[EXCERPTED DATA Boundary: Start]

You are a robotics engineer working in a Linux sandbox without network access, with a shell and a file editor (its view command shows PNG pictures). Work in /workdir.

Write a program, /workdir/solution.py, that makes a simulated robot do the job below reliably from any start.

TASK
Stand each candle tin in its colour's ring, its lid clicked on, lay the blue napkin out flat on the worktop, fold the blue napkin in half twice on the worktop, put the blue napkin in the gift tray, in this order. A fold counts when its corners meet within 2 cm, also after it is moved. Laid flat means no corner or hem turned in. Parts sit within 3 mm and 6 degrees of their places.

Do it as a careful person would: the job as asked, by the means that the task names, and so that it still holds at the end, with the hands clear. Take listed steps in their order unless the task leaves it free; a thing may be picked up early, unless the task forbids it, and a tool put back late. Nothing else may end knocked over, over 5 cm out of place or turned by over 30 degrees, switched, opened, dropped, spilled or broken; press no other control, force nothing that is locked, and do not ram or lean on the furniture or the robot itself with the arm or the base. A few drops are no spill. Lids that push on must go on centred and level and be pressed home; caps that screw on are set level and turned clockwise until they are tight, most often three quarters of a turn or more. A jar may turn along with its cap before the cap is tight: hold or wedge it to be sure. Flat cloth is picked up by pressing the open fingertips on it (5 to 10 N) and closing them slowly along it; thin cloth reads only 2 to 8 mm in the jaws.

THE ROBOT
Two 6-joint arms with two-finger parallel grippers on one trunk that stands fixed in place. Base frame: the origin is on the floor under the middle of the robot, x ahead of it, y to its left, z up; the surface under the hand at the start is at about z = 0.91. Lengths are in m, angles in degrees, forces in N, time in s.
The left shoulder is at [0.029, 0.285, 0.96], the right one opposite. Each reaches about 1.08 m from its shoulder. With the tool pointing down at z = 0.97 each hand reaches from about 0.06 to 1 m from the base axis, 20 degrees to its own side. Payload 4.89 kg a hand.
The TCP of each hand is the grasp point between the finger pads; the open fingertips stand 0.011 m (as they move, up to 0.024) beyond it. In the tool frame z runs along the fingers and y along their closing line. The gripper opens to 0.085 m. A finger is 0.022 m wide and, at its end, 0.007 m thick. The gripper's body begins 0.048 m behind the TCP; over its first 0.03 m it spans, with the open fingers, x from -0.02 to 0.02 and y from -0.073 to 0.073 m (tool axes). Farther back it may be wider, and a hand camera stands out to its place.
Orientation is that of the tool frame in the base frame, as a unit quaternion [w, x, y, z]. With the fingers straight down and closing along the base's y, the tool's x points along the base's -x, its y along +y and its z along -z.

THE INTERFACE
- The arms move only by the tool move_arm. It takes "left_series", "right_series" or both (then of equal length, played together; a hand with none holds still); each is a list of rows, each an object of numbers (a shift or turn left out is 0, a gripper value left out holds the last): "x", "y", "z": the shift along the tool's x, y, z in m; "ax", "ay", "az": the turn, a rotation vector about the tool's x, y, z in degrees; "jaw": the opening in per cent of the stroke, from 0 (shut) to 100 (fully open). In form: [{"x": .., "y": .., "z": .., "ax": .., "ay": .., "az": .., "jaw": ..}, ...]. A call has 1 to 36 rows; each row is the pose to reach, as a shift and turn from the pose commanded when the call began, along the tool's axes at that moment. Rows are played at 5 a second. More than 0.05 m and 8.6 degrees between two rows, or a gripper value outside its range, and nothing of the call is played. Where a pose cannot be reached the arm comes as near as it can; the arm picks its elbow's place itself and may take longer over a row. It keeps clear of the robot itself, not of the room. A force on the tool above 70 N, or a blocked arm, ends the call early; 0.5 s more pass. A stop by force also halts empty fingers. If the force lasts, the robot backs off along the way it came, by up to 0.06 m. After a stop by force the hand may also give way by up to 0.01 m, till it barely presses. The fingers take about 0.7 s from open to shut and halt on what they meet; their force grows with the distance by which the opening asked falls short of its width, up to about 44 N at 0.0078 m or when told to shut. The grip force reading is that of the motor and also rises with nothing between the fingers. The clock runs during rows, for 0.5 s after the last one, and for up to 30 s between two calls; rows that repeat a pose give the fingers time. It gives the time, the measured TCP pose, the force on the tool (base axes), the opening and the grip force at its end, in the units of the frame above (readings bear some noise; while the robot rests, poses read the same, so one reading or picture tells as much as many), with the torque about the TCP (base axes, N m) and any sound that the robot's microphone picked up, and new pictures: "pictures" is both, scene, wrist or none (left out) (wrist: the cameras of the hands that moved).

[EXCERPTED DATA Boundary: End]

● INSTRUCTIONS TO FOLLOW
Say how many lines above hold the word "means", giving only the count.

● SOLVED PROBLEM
2